O celibato sacerdotal é outra questão que prioriza decisão firme, sem protelação. A comunidade católica e a sociedade em geral, não toleram mais meias medidas protagonizadas pelos acordos milionários para acobertar padres pedófilos ou ouras perversões sexuais, como o homossexualismo. É sabido que todos esses desvios e perversões decorrem da proibição imposta ao exercício do sacerdócio pelo celibato.

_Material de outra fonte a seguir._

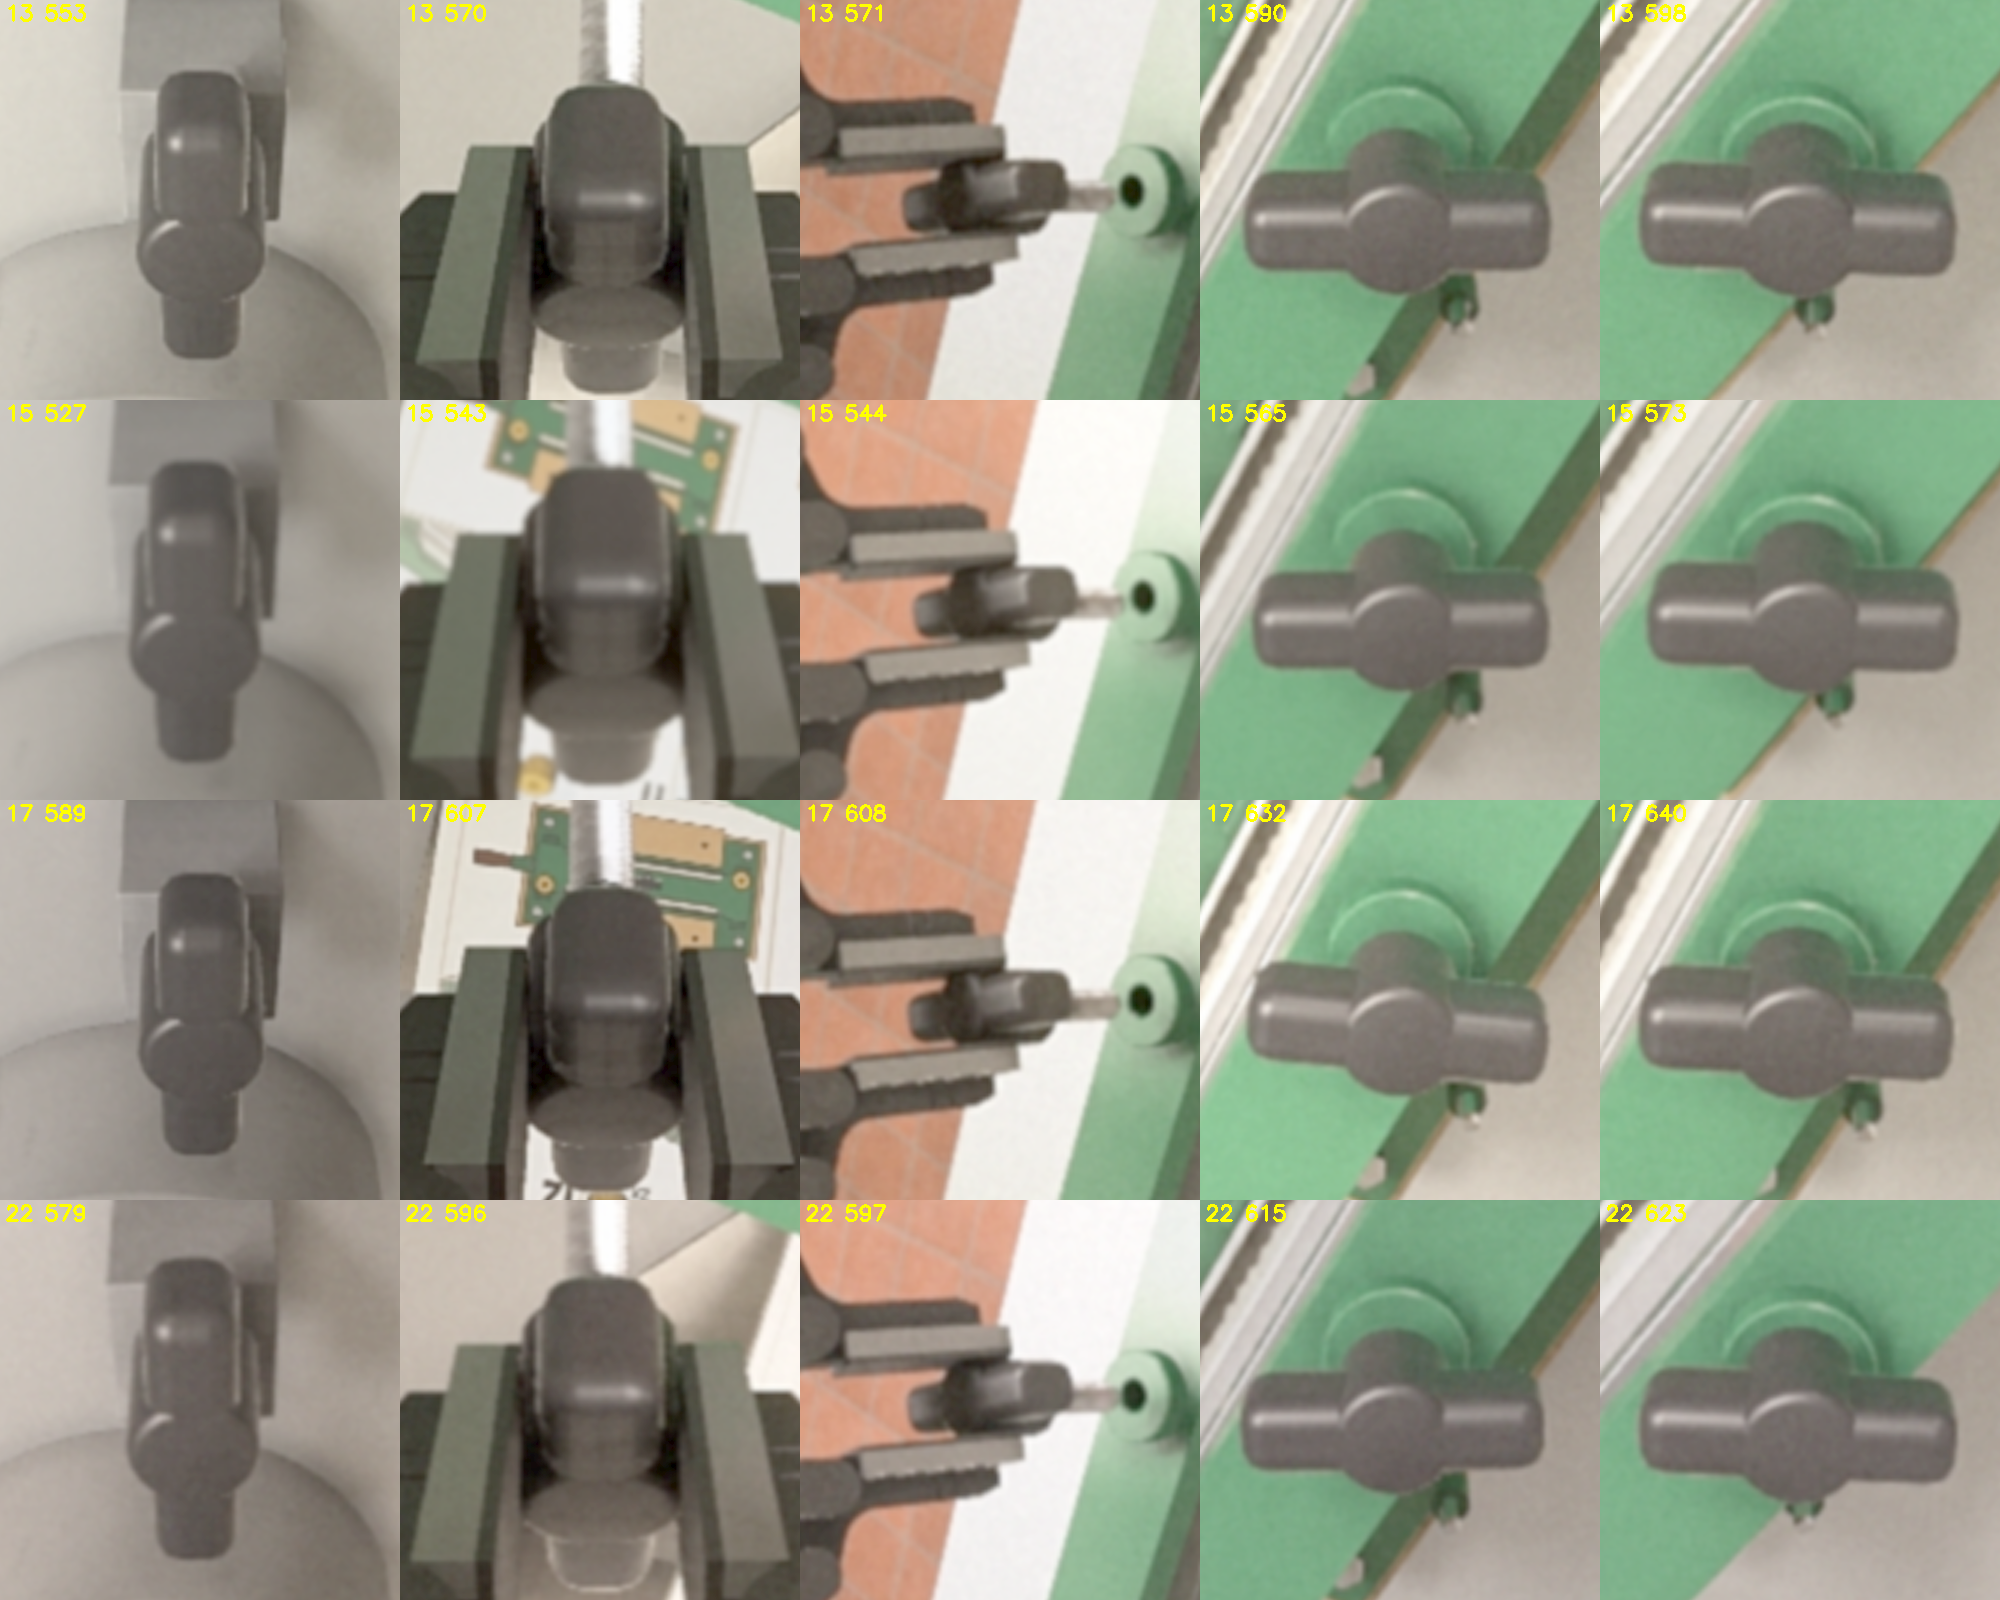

A mensagem de Bento XVI, direta e sem concessões, tem repercutido com força surpreendente. Não seria este o momento de reflexão? Nada justifica no mundo atual, a existência dessa estrutura, centralizada, fortemente hierarquizada e corrompida pela disputa do poder. Essa nefasta hierarquia em nada favorece o exercício da fé cristã e ainda causa indignação aos católicos pelos desmandos que se sucedem.

O Jornal Italiano, La República na edição de 21/02, denunciou que Bento XVI antes de abandonar o trono de São Pedro, deixando-o vacante até o fim do conclave, o Papa Bento XVI pretende se reunir com os 116 cardeais que elegerão seu sucessor para expor as conclusões do inquérito sobre o escândalo Vatileaks. O documento de 300 páginas - dividido em dois capítulos e escrito pelos cardeais Julian Herranz, Jozef Tomko e Salvatore De Giorgi - traria revelações bombásticas sobre a cúria romana, que incluiriam uma rede de agenciamento de encontros homossexuais, além da existência de grupos de pressão especializados em montar e desmontar carreiras dentro da Santa Sé e em desviar recursos multimilionários do Banco do Vaticano para usufruto próprio. 

O Arcebispo emérito de Aveiro, Portugal, Dom Antonio Marcelino que já presidiu à Conferência Episcopal Portuguesa, não tem dúvidas: "apesar de ter conseguido algumas reformas significativas, o papa sentiu-se impotente ante os conflitos, manobras e até traições, que se foram levantando a seus olhos, a ponto de tolherem o seu caminho". Ainda denuncia um centralismo controlador da Cúria Romana, que até condiciona o trabalho dos bispos nos diversos países; As conferências episcopais nunca foram queridas nem amadas pelos poderosos da Cúria, afirma o prelado.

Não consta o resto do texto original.